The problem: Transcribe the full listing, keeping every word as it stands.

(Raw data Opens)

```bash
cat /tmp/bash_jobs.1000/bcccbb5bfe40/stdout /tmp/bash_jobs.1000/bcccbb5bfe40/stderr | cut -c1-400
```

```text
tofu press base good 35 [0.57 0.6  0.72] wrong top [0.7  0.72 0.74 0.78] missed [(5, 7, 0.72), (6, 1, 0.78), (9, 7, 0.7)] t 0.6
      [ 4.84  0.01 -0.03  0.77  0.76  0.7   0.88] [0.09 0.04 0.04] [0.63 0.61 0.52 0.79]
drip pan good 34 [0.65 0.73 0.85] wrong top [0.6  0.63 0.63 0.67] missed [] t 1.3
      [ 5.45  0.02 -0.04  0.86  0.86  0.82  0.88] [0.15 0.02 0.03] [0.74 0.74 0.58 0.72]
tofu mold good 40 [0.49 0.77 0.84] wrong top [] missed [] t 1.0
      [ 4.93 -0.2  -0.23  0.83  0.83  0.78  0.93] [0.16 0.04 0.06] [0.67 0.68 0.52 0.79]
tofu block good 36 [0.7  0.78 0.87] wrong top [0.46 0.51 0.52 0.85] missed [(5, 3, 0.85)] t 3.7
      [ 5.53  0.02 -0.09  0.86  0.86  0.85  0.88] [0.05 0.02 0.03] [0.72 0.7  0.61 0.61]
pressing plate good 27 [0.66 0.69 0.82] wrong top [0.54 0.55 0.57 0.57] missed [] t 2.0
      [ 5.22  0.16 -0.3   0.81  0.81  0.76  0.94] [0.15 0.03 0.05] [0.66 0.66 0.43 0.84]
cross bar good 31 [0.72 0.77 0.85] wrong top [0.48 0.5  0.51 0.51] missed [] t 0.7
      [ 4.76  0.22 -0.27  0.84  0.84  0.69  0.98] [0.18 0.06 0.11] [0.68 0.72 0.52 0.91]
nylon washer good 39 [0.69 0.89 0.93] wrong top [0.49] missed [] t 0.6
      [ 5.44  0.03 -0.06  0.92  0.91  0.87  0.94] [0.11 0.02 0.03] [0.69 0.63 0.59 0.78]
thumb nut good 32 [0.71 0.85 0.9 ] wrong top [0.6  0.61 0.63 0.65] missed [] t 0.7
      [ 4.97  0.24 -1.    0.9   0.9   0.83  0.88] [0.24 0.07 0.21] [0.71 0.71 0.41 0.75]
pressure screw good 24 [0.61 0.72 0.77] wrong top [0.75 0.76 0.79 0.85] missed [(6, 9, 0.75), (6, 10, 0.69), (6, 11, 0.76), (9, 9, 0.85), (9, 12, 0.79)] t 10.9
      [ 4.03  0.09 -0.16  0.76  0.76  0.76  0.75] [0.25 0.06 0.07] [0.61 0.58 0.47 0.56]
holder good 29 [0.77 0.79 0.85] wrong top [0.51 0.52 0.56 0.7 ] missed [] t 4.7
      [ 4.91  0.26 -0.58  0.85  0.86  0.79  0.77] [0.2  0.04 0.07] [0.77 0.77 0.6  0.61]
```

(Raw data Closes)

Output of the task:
```bash
cat /tmp/bash_jobs.1000/bcccbb5bfe40/stdout /tmp/bash_jobs.1000/bcccbb5bfe40/stderr | cut -c1-400
```

```text
tofu press base good 35 [0.57 0.6  0.72] wrong top [0.7  0.72 0.74 0.78] missed [(5, 7, 0.72), (6, 1, 0.78), (9, 7, 0.7)] t 0.6
      [ 4.84  0.01 -0.03  0.77  0.76  0.7   0.88] [0.09 0.04 0.04] [0.63 0.61 0.52 0.79]
drip pan good 34 [0.65 0.73 0.85] wrong top [0.6  0.63 0.63 0.67] missed [] t 1.3
      [ 5.45  0.02 -0.04  0.86  0.86  0.82  0.88] [0.15 0.02 0.03] [0.74 0.74 0.58 0.72]
tofu mold good 40 [0.49 0.77 0.84] wrong top [] missed [] t 1.0
      [ 4.93 -0.2  -0.23  0.83  0.83  0.78  0.93] [0.16 0.04 0.06] [0.67 0.68 0.52 0.79]
tofu block good 36 [0.7  0.78 0.87] wrong top [0.46 0.51 0.52 0.85] missed [(5, 3, 0.85)] t 3.7
      [ 5.53  0.02 -0.09  0.86  0.86  0.85  0.88] [0.05 0.02 0.03] [0.72 0.7  0.61 0.61]
pressing plate good 27 [0.66 0.69 0.82] wrong top [0.54 0.55 0.57 0.57] missed [] t 2.0
      [ 5.22  0.16 -0.3   0.81  0.81  0.76  0.94] [0.15 0.03 0.05] [0.66 0.66 0.43 0.84]
cross bar good 31 [0.72 0.77 0.85] wrong top [0.48 0.5  0.51 0.51] missed [] t 0.7
      [ 4.76  0.22 -0.27  0.84  0.84  0.69  0.98] [0.18 0.06 0.11] [0.68 0.72 0.52 0.91]
nylon washer good 39 [0.69 0.89 0.93] wrong top [0.49] missed [] t 0.6
      [ 5.44  0.03 -0.06  0.92  0.91  0.87  0.94] [0.11 0.02 0.03] [0.69 0.63 0.59 0.78]
thumb nut good 32 [0.71 0.85 0.9 ] wrong top [0.6  0.61 0.63 0.65] missed [] t 0.7
      [ 4.97  0.24 -1.    0.9   0.9   0.83  0.88] [0.24 0.07 0.21] [0.71 0.71 0.41 0.75]
pressure screw good 24 [0.61 0.72 0.77] wrong top [0.75 0.76 0.79 0.85] missed [(6, 9, 0.75), (6, 10, 0.69), (6, 11, 0.76), (9, 9, 0.85), (9, 12, 0.79)] t 10.9
      [ 4.03  0.09 -0.16  0.76  0.76  0.76  0.75] [0.25 0.06 0.07] [0.61 0.58 0.47 0.56]
holder good 29 [0.77 0.79 0.85] wrong top [0.51 0.52 0.56 0.7 ] missed [] t 4.7
      [ 4.91  0.26 -0.58  0.85  0.86  0.79  0.77] [0.2  0.04 0.07] [0.77 0.77 0.6  0.61]
```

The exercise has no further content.